Montana EvoTech Research Group

Welcome to Evo Tech

Humans are a technological species. Over the last 3 million years our evolution has been profoundly shaped by the things we make and use, which in turn have been impacted by the cultural abilities that humans possess. While we can no longer claim that either technology or culture is unique to humans, we do know that human abilities in these two areas are more complex than those of other species. Our cultural capacity allows us to store and transmit the knowledge and skills necessary to refine and innovate technologies, and in doing so to build on the advances made by the countless generations that have gone before us.

Researchers now see that human biology and culture are complexly connected, and that we can often understand the evolution of both culture and technology as processes that have analogies in biological evolution. This enables researchers to use theory and methods drawn from the biological sciences in order to understand cultural and technological change, and provides a powerful interdisciplinary approach to the study of human evolution. 
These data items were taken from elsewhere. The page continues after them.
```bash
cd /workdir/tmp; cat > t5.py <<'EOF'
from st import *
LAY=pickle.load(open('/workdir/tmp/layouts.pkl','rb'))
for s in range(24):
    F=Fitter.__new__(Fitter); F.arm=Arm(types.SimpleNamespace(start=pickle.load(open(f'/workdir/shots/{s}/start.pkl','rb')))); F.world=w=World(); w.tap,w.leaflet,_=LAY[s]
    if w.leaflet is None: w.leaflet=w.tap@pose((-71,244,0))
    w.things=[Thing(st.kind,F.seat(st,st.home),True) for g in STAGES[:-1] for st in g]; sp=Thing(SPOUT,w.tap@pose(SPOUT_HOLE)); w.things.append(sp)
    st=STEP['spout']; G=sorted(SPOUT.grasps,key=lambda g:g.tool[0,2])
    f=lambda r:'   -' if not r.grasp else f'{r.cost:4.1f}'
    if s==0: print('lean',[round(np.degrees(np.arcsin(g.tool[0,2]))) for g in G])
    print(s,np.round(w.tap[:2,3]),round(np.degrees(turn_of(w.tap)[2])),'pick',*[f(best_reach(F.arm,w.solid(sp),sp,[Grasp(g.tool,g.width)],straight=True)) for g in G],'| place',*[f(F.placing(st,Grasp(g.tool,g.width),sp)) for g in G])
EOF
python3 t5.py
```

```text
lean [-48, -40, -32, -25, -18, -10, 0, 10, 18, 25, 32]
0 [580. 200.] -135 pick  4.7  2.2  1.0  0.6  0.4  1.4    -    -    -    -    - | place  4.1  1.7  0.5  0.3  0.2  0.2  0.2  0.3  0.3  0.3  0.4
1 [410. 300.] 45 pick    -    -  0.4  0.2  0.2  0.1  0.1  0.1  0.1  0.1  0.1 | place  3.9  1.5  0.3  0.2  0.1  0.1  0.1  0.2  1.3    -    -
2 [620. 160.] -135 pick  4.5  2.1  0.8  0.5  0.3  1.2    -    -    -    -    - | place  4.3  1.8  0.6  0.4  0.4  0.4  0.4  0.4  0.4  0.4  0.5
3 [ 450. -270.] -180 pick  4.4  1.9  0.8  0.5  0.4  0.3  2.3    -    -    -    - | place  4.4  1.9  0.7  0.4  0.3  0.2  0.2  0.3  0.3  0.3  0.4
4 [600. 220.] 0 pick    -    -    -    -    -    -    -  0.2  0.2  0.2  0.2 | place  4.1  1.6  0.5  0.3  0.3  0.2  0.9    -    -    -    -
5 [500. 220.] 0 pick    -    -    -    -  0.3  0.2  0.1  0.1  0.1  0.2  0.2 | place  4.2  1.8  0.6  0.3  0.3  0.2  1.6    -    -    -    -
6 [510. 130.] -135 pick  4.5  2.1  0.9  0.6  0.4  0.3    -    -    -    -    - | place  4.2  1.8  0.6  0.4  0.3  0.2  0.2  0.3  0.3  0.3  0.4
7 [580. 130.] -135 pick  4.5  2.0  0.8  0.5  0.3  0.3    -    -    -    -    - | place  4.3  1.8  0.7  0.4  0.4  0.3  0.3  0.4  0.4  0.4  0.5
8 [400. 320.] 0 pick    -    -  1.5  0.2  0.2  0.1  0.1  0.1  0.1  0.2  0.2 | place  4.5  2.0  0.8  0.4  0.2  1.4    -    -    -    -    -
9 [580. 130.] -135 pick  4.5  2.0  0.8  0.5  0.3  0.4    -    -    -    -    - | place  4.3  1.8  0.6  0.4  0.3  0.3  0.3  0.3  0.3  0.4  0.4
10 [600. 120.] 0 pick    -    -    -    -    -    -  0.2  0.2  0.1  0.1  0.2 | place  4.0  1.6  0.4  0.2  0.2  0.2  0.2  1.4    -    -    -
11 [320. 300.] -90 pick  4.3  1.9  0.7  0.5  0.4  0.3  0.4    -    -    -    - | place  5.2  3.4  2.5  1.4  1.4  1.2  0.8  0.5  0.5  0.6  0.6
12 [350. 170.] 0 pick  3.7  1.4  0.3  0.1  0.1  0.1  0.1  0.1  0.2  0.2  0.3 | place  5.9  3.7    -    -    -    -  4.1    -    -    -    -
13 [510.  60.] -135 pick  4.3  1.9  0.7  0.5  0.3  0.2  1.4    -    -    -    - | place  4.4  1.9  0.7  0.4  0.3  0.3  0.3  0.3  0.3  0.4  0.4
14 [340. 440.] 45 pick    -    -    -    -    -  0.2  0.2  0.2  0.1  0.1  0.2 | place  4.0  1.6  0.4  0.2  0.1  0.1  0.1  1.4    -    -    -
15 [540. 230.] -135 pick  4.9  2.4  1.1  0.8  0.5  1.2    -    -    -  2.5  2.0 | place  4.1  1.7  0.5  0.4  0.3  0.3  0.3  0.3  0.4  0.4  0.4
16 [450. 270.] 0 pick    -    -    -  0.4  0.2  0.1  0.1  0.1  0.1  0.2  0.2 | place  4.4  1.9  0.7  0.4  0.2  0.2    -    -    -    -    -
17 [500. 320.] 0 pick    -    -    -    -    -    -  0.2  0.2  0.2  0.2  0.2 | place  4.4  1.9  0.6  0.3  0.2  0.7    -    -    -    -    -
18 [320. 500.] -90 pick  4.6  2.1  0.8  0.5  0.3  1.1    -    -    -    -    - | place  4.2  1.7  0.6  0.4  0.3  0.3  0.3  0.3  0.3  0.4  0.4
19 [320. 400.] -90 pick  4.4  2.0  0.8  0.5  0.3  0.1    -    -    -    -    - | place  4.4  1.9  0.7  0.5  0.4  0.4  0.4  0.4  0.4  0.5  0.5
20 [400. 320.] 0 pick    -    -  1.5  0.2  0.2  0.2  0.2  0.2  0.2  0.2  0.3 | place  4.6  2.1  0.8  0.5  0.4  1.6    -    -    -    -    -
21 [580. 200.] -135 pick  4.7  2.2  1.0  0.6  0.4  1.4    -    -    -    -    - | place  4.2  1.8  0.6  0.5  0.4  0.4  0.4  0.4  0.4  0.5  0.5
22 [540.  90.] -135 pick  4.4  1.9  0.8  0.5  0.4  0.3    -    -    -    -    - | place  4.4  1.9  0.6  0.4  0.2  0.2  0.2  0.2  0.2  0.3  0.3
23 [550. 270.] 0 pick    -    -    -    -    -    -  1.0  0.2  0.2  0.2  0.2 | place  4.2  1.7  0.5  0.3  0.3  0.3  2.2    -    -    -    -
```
Here at the Montana EvoTech Research Group we begin with just such a perspective in order to develop computational strategies for understanding technological change. Our group members have backgrounds in anthropology, computer science, economics, psychology, and mathematics and are working on a variety of exciting projects. These projects include tracing the movement of simulated populations across evolutionary landscapes, examining how innovations are formed and how they spread through human populations as a result of environmental change, and looking at how human socio-cultural practices impact rates of technological innovation and loss. In short, we look at how variation, adaptation, chance, and time all come together to create (and sometime hinder!) technological complexity.